Bebaskan Beruang Madu Kena Jerat, BBKSDA Riau Tak Temukan Luka Serius

Kompas.com - 04/06/2021, 14:14 WIB
Petugas BBKSDA Riau saat mengevakuasi seekor beruang madu yang terjerat di kawasan Cagar Alam Bukit Bungkuk, Kabupaten Kampar, Riau, Jumat (28/6/2021). Dok. BBKSDA RiauPetugas BBKSDA Riau saat mengevakuasi seekor beruang madu yang terjerat di kawasan Cagar Alam Bukit Bungkuk, Kabupaten Kampar, Riau, Jumat (28/6/2021).
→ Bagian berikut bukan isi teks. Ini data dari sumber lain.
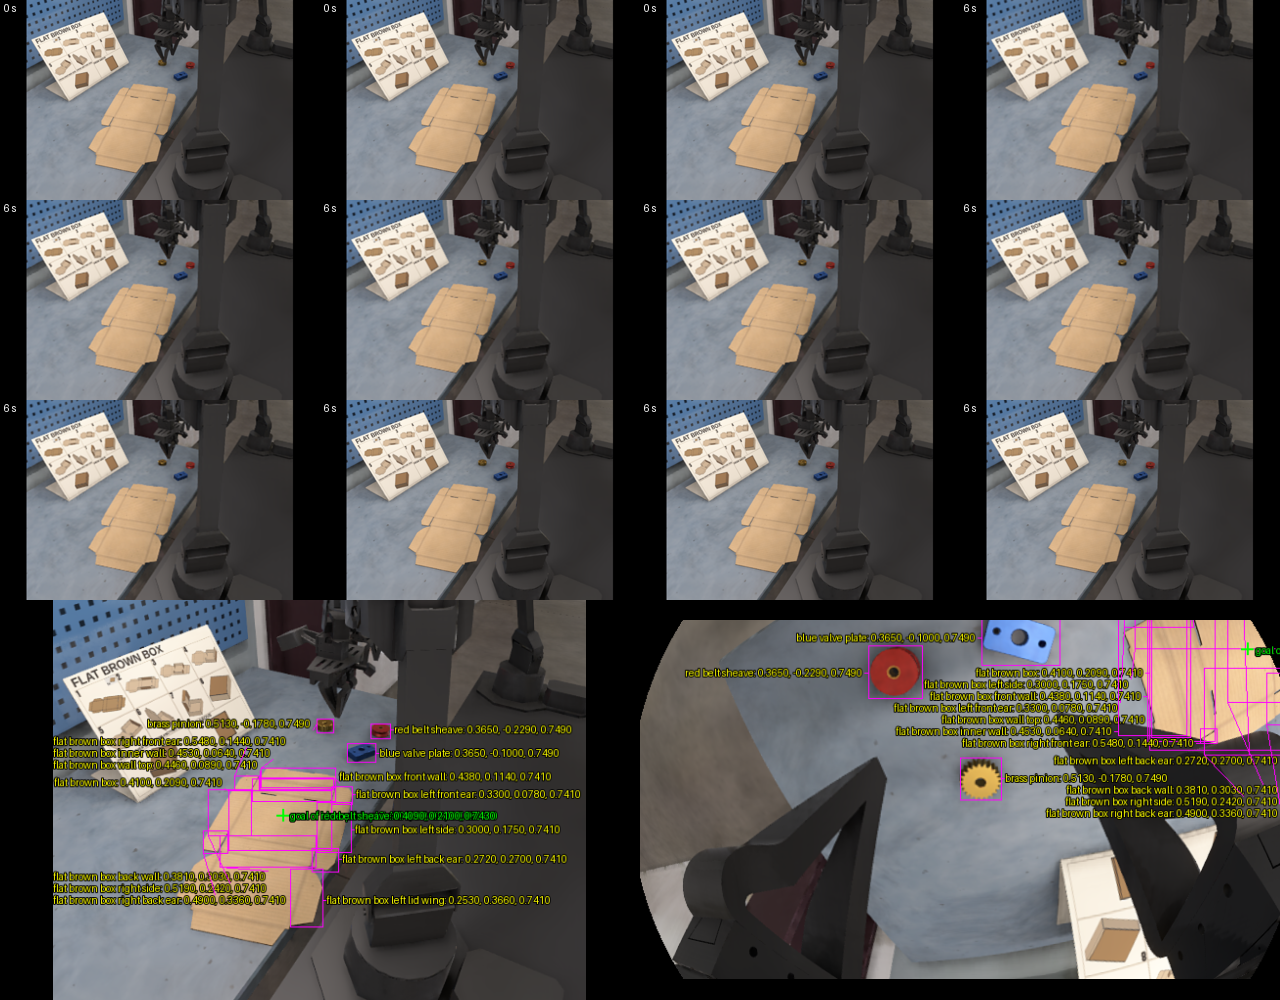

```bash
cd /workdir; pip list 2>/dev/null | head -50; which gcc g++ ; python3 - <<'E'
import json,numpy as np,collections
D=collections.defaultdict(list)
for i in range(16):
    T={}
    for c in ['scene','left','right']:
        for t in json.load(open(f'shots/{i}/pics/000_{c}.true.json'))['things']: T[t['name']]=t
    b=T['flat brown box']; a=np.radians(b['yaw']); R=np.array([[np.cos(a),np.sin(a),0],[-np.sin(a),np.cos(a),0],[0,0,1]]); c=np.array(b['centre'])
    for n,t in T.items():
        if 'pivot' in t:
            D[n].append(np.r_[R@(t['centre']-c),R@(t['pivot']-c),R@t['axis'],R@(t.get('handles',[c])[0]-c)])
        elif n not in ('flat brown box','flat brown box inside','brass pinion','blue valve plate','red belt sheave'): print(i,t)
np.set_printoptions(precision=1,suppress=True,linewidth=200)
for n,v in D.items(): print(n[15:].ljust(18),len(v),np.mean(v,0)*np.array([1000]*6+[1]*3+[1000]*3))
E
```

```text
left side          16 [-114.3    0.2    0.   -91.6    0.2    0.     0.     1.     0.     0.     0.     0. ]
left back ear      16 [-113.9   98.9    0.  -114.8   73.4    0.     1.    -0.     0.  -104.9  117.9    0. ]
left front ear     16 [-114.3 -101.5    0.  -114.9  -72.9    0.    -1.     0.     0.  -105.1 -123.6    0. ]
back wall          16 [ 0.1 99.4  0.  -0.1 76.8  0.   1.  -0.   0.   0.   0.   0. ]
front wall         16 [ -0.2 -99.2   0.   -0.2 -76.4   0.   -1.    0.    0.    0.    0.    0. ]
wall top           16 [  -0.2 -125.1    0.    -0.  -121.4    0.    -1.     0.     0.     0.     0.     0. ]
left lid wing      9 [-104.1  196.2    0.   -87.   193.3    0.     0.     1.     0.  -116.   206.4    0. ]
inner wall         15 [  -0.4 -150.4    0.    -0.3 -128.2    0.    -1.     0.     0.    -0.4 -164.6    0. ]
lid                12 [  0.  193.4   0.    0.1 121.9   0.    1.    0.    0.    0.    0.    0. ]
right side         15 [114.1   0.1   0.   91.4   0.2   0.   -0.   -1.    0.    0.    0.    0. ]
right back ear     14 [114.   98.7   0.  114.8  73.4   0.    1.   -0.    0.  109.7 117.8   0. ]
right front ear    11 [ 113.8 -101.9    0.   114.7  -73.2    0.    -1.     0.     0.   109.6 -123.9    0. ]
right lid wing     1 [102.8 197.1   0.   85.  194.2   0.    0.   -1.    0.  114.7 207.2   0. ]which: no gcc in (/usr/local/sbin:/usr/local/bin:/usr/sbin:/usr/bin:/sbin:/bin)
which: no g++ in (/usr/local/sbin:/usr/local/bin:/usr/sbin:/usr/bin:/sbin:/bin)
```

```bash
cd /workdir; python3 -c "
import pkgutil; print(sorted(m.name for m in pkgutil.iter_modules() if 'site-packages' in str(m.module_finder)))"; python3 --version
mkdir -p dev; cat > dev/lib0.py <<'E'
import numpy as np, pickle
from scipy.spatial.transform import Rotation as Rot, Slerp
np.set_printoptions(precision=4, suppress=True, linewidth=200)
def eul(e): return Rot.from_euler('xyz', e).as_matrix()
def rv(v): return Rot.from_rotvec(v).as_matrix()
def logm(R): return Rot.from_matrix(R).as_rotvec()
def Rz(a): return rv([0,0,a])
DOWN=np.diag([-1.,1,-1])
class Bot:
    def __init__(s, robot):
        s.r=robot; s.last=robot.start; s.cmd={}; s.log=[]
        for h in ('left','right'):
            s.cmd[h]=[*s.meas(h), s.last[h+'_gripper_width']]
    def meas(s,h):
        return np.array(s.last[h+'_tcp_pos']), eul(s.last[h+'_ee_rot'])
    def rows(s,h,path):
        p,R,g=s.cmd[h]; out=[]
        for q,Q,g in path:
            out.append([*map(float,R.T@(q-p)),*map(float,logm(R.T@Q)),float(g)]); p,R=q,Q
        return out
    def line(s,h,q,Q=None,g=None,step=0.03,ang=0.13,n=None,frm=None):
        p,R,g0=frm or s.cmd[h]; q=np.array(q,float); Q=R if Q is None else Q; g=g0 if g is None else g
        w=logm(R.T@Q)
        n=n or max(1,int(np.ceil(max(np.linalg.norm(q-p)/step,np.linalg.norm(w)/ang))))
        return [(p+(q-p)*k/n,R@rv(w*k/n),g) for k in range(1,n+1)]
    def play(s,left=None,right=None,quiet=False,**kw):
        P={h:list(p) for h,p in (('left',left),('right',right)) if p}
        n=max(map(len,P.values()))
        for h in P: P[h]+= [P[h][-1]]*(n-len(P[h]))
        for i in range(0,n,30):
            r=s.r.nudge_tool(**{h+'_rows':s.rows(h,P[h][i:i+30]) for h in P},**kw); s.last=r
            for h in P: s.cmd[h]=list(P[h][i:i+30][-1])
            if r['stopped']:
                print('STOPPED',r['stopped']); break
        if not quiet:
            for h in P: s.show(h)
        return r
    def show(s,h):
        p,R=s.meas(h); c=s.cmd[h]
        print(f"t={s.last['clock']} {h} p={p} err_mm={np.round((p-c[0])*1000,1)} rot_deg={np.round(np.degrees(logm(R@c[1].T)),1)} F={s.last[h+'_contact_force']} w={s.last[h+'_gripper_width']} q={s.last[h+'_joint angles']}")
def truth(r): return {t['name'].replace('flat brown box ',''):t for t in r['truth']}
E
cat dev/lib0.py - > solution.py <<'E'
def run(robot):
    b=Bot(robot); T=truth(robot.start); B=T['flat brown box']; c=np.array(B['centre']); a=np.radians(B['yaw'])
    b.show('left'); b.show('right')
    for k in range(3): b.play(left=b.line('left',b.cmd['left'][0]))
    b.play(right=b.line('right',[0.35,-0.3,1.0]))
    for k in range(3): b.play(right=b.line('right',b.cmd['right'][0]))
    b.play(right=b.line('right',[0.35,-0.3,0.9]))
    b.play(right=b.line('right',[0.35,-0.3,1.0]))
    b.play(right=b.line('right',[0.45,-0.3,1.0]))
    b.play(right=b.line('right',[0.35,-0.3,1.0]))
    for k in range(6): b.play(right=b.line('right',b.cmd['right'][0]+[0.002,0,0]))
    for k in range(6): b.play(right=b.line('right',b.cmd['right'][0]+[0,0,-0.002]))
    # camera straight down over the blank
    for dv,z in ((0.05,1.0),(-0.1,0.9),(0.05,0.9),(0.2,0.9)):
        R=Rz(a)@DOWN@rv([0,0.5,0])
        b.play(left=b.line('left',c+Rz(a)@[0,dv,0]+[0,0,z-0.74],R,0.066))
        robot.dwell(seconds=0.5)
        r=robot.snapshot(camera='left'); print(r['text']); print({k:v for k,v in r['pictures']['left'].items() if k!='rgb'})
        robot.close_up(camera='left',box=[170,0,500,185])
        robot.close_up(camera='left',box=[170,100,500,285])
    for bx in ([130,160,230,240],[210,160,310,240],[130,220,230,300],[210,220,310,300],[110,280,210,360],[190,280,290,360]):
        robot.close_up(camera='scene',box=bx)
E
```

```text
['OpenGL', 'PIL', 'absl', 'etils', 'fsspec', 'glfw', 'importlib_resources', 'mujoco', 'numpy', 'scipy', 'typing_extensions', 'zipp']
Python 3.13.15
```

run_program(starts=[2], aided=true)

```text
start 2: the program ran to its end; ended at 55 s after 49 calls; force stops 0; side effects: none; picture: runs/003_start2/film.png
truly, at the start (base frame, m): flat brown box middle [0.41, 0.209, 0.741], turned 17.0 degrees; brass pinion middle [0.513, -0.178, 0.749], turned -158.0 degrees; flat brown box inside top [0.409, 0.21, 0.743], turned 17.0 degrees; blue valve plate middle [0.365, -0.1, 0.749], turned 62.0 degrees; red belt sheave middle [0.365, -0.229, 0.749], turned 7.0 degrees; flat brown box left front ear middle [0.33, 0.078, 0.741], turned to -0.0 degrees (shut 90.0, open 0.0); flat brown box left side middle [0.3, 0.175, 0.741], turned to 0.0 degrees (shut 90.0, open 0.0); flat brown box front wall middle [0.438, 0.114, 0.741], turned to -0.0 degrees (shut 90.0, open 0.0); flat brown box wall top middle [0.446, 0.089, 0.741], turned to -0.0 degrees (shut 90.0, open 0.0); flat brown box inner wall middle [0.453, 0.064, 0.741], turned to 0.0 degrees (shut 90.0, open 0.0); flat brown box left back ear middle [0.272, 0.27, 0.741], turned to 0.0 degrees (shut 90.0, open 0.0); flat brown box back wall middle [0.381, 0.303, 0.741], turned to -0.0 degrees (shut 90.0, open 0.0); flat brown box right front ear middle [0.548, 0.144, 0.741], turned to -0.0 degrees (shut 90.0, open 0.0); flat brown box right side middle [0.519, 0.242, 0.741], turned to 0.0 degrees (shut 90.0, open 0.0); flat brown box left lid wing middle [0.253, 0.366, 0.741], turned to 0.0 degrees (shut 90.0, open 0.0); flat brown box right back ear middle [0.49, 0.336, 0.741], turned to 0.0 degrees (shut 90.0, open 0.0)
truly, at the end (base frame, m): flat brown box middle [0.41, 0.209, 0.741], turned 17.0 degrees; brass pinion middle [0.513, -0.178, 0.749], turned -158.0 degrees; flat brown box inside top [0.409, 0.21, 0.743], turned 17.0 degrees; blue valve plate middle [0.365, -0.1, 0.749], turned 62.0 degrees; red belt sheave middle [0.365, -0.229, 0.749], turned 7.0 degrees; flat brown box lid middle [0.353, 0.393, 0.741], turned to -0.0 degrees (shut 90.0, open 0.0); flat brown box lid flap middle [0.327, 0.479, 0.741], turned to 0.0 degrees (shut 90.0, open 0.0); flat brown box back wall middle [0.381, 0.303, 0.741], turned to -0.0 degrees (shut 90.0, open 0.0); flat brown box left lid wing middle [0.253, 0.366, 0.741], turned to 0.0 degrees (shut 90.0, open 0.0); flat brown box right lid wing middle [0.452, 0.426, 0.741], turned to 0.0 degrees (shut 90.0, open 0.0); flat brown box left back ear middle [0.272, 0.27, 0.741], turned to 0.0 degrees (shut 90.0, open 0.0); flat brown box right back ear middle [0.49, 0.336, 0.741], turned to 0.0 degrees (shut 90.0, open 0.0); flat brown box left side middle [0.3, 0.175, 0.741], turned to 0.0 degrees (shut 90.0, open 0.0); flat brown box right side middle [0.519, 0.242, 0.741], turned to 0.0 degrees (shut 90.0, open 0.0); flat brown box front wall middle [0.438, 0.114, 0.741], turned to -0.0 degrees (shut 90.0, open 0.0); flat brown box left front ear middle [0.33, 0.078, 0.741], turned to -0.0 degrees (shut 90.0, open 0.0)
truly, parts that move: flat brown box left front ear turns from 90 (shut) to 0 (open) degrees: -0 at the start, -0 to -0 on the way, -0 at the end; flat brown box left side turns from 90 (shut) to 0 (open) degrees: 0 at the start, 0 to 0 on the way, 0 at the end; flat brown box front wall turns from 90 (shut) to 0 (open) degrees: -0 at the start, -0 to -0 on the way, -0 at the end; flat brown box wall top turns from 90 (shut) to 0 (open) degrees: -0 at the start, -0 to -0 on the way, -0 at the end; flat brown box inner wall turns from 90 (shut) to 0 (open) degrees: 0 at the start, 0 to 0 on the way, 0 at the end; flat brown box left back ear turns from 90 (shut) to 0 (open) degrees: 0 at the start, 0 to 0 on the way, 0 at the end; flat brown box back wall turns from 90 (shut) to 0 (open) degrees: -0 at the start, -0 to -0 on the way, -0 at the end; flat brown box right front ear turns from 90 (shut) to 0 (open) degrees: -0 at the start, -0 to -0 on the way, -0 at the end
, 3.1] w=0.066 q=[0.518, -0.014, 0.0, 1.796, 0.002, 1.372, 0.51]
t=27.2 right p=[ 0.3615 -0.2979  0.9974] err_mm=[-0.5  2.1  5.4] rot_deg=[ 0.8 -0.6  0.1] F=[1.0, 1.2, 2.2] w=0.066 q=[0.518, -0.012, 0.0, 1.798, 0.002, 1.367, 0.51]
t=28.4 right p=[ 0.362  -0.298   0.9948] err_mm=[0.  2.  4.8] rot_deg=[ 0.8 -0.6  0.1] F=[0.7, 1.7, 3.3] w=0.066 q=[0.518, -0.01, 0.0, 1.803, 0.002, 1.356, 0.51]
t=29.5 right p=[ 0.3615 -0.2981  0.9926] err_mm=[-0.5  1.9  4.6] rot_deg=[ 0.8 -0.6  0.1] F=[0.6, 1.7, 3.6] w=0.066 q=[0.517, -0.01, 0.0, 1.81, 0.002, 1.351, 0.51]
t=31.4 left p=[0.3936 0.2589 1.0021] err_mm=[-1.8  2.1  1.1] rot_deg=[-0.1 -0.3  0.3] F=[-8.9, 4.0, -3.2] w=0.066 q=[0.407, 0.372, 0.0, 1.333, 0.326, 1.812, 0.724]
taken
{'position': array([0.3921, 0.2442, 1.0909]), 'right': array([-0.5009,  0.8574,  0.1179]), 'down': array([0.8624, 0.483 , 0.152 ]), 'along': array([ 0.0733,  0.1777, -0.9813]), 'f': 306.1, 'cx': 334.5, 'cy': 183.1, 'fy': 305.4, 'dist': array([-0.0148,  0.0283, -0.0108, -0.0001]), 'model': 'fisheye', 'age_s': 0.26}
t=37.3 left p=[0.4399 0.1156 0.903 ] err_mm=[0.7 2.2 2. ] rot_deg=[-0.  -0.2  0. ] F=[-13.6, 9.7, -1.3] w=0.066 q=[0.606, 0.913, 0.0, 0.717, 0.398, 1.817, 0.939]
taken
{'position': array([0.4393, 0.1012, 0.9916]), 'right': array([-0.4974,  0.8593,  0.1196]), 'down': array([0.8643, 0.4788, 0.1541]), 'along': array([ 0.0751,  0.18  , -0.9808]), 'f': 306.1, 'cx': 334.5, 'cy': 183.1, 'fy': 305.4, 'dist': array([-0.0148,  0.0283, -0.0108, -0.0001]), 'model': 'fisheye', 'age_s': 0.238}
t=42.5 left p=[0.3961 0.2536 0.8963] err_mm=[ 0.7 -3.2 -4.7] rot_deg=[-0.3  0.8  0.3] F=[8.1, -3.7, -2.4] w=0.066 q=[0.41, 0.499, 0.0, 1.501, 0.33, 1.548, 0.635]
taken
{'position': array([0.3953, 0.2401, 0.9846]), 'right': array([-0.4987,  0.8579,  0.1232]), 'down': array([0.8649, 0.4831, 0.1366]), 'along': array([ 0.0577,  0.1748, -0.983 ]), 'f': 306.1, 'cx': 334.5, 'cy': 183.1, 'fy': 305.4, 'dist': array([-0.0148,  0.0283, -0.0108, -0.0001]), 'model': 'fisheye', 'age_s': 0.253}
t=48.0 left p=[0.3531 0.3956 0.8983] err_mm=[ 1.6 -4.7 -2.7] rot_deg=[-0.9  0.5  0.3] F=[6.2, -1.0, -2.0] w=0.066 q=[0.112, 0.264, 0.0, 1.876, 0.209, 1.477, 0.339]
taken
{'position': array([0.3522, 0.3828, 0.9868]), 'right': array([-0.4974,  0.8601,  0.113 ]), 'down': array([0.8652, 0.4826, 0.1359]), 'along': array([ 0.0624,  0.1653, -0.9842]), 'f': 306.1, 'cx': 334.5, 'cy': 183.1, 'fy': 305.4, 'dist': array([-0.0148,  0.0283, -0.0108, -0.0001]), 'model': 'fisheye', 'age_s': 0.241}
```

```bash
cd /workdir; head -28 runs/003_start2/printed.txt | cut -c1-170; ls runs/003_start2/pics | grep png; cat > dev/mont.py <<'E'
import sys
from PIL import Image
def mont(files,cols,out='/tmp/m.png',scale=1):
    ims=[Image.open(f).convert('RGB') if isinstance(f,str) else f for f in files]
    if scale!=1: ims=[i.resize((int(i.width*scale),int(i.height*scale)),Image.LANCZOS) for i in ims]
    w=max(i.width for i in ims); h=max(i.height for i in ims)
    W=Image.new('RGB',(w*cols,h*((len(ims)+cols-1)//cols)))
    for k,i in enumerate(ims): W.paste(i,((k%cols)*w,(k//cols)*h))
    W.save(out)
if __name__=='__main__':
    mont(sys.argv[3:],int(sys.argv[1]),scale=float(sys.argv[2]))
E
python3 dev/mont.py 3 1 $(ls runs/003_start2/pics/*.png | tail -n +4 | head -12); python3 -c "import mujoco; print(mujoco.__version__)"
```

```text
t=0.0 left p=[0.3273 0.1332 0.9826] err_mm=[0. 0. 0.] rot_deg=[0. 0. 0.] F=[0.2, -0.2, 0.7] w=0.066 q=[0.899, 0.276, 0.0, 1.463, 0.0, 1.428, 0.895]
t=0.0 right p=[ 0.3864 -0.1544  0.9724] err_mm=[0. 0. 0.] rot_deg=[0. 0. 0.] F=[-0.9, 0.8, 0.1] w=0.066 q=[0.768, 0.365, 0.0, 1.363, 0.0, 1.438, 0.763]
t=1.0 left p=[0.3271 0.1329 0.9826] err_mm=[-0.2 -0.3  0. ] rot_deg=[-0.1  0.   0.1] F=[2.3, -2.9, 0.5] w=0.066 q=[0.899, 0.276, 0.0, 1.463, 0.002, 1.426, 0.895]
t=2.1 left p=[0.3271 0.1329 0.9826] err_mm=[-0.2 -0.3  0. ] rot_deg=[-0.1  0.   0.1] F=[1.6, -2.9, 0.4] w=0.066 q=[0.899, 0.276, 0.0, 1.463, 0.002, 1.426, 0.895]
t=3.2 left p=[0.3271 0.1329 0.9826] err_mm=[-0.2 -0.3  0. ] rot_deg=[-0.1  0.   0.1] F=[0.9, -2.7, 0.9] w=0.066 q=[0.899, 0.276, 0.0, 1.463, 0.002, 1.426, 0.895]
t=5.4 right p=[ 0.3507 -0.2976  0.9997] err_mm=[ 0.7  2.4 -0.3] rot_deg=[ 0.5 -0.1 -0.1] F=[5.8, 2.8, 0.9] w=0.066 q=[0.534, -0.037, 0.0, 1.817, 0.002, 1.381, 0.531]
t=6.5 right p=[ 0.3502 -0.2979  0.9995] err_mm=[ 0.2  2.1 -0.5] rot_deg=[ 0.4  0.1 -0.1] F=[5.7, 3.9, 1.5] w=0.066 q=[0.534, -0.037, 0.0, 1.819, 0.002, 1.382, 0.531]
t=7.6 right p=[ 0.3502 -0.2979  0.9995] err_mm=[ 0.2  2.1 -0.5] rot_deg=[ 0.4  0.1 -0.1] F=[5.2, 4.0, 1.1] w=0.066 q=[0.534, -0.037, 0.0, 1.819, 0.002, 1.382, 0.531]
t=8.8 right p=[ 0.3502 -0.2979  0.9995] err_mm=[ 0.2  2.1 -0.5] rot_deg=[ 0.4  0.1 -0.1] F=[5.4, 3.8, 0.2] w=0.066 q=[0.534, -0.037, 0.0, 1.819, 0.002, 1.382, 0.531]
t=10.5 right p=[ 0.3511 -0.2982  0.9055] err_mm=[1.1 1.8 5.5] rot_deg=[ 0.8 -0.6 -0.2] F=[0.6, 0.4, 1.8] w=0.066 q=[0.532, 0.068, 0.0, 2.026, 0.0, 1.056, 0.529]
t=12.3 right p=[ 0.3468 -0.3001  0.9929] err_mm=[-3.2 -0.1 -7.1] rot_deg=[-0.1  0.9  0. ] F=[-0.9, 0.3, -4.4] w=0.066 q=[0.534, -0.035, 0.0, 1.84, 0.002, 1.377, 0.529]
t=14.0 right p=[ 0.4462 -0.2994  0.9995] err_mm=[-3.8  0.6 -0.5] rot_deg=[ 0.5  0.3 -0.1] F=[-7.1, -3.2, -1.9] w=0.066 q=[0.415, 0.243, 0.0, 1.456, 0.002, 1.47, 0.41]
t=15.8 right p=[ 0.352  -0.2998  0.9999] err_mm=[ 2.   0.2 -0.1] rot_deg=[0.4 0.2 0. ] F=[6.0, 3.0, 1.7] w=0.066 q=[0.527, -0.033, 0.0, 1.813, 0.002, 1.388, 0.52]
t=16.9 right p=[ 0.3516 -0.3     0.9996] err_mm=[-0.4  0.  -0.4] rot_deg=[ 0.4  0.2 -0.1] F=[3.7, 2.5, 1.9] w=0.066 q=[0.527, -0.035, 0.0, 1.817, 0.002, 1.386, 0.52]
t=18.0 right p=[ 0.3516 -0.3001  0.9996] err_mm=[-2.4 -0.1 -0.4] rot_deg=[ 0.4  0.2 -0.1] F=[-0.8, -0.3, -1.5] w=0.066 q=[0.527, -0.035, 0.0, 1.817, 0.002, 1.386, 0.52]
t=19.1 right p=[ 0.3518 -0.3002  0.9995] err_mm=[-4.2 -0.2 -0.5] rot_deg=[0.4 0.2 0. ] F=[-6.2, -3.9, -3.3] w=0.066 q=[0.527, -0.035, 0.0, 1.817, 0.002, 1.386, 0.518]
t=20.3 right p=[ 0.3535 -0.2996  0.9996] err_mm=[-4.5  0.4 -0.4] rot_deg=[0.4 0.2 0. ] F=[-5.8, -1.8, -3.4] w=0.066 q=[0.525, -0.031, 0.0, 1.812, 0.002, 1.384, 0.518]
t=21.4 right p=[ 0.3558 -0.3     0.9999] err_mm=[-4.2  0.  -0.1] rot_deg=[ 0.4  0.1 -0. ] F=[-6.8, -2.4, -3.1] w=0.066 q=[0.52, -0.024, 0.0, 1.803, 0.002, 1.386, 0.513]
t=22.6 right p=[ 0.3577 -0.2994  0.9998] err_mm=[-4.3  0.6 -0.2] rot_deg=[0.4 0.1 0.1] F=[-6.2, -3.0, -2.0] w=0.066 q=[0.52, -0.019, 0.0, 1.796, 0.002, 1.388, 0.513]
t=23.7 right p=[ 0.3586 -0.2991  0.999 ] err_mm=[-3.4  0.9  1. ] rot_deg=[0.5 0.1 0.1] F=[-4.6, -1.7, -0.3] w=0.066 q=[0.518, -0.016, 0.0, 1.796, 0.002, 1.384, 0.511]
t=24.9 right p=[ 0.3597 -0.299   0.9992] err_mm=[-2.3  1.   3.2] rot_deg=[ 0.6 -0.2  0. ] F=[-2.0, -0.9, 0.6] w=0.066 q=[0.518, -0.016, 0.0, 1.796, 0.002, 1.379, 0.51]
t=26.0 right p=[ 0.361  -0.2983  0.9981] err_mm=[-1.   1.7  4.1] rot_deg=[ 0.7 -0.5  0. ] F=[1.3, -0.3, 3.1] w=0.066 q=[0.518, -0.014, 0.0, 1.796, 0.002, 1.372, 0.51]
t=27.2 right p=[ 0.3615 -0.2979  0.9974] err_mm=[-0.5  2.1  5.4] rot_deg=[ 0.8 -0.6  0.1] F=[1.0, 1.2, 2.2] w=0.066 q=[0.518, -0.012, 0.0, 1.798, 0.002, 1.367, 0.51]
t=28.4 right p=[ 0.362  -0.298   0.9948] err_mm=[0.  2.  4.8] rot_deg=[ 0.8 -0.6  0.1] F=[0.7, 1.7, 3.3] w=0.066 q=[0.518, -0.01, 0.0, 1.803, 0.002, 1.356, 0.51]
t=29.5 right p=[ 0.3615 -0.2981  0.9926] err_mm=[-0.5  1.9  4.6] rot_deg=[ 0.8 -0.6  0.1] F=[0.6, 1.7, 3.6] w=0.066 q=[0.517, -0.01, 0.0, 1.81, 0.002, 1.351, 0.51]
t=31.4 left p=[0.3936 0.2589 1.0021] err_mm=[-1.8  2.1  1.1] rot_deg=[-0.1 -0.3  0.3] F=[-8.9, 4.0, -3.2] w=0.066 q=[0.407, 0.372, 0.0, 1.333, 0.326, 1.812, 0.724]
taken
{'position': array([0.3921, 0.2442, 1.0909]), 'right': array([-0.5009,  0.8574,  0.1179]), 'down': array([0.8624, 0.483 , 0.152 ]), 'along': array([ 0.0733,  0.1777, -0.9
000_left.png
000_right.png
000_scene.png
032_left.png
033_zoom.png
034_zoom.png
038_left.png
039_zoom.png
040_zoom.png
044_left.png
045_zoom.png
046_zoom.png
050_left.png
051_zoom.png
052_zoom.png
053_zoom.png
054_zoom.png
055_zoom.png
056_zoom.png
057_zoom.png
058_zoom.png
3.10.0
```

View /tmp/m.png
PEKANBARU, KOMPAS.com - Petugas Resort Kampar bersama tim medis Balai Besar Konservasi Sumber Daya Alam (BBKSDA) Riau melakukan evakuasi seekor beruang madu yang terkena jerat di Cagar Alam Bukit Bungkuk, Kabupaten Kampar, Riau.

Kepala BBKSDA Riau Suharyono mengatakan, evakuasi satwa dengan nama latin Helarctos Malayanus itu dilakukan pada Jumat (28/5/2021) malam lalu.

"Berawal dari laporan masyarakat terkait adanya seekor beruang madu terjerat di Cagar Alam Bukit Bungkuk. Kemudian, petugas Resort Kampar langsung melakukan pengecekan. Ternyata benar terdapat seekor beruang madu yang terjerat di lokasi tersebut," kata Suharyono dalam keterangan tertulis kepada wartawan, Jumat (4/6/2021).

Baca juga: Beruang Madu Masuk Dapur dan Minum Minyak Goreng Bekas, Simak Pesan BKSDA untuk Warga

Dia melanjutkan, tim Resort Kampar bersama medis satwa BBKSDA Riau melakukan evakuasi dengan membius hewas buas tersebut.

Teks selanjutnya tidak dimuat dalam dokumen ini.